Traditionally, Japanese New Year’s Eve is a quiet time spent with family. People may visit a Shinto Shrine at midnight to say a prayer for the coming year. Before midnight, they may eat toshikoshi soba at home with their family. This is a special type of noodle eaten just before midnight on New Year’s Eve.
On New Year’s Day, itself, they will eat Osechi which is the traditional food of New Year’s Day. Osechi actually comprises several different types of food all of which are very organic and healthy.
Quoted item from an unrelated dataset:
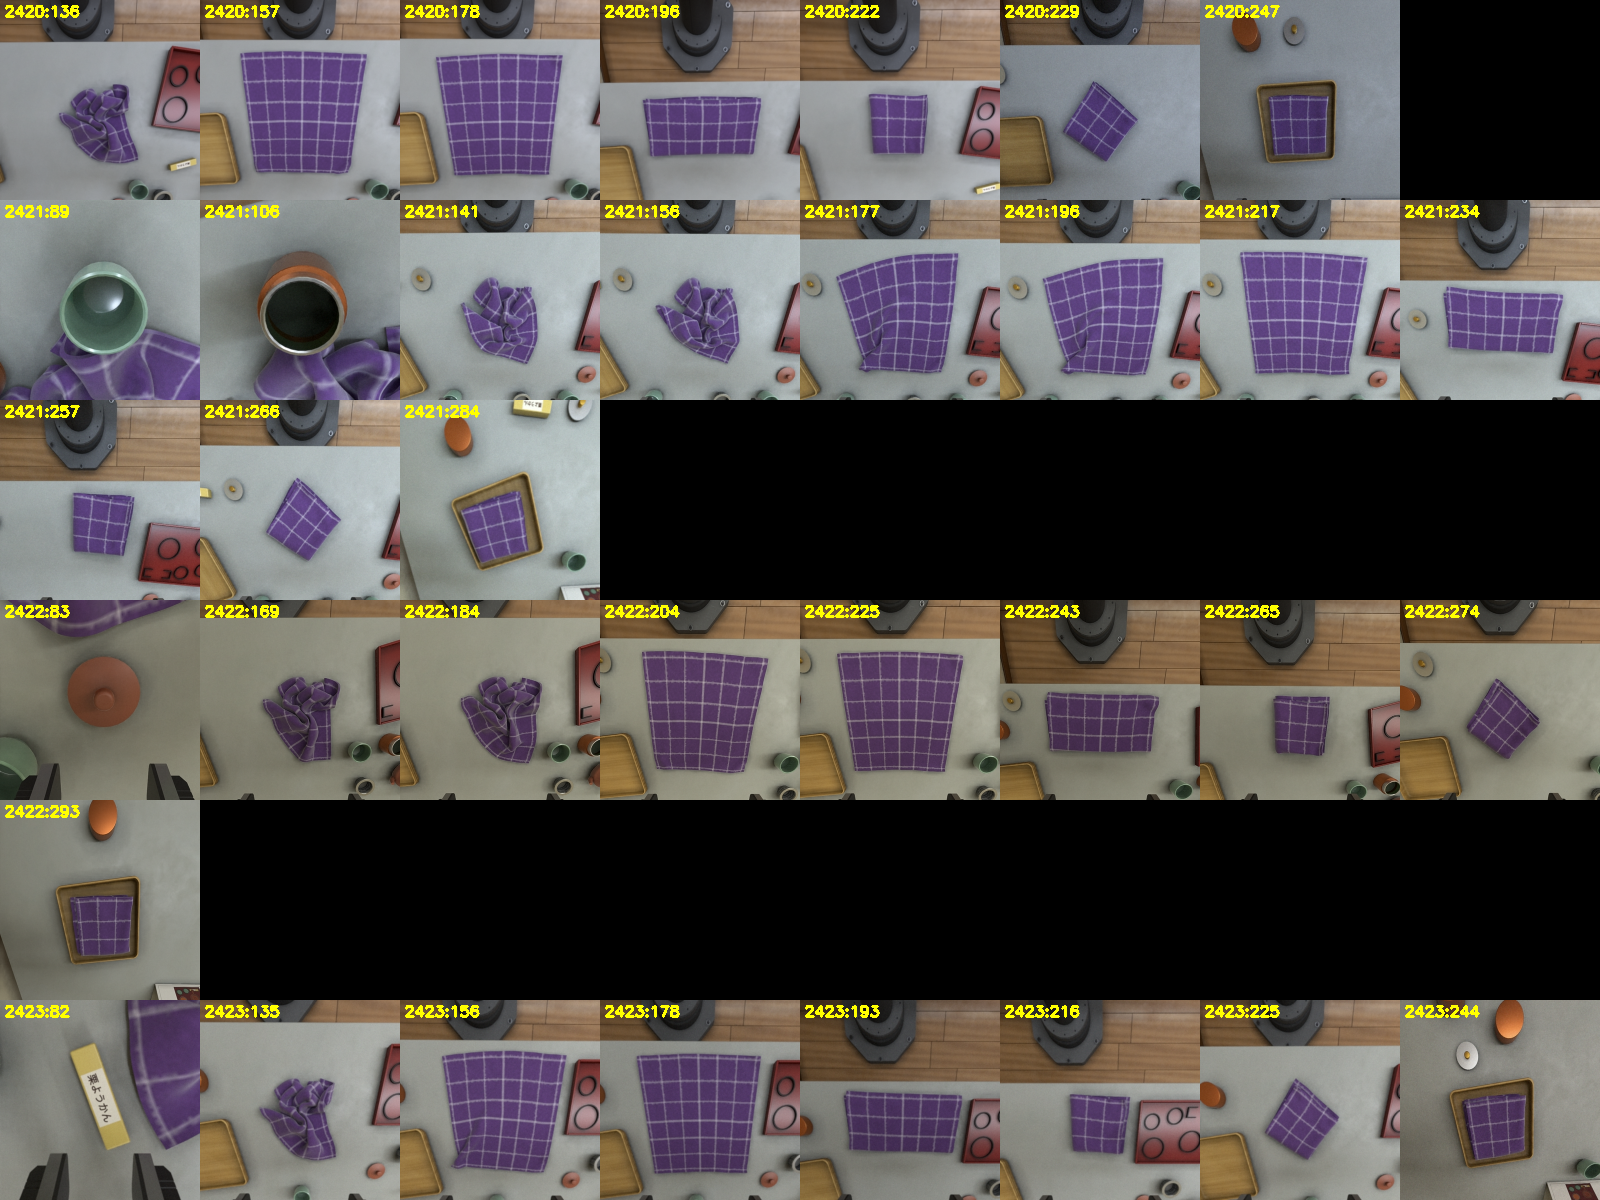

It is served in a three-layered box where each level looks somewhat like a bento box. Like many Japanese foods, Osechi is meticulously arranged and presented. Each item of food symbolizes a particular virtue that you are hoping for in the New Year. Unfortunately, I don’t know anything more about the meaning or history of Osechi, but I can tell you that it’s very nice and one of the best Japanese dishes I’ve had.
Zōjō-ji post balloon release. |
So did I partake in the traditional Japanese New Year? To an extent, yes. Although I didn’t eat any toshikoshi soba, I visited Zōjō-ji at midnight which is the most popular shrine in Tokyo for seeing in the New Year (very crowded!). At midnight, people release helium balloons carrying a piece of paper containing a wish for the New Year. Hundreds were released at Zōjō-ji. On New Year’s Day, I ate some wonderful Osechi prepared by the family of one of my Japanese friends. All in all, much better than spending the day with a hangover!
In closing, wherever you may be, thank you for visiting this blog in 2011 and I hope that you continue to drop by in 2012. Happy New Year and all the best for 2012!
Our Man in Japan.
The ascent of many transparent balloons containing prayers actually made the SBS' New Year's Day news here in Australia; sort of as a counterpoint to fireworks. Come to think of it, being neighbours with China-is there no day in Japan for explosions with a purpose?
ReplyDeleteThank you for your comment, JDS. I didn't hear or see any New Year's fireworks in Tokyo. Fireworks displays are often held in Summer in Tokyo. I think it would clash with the peaceful nature of New Year to go about exploding things. Interestingly, the Japanese word for firework, which is hanabi (花火), literally means "flower fire."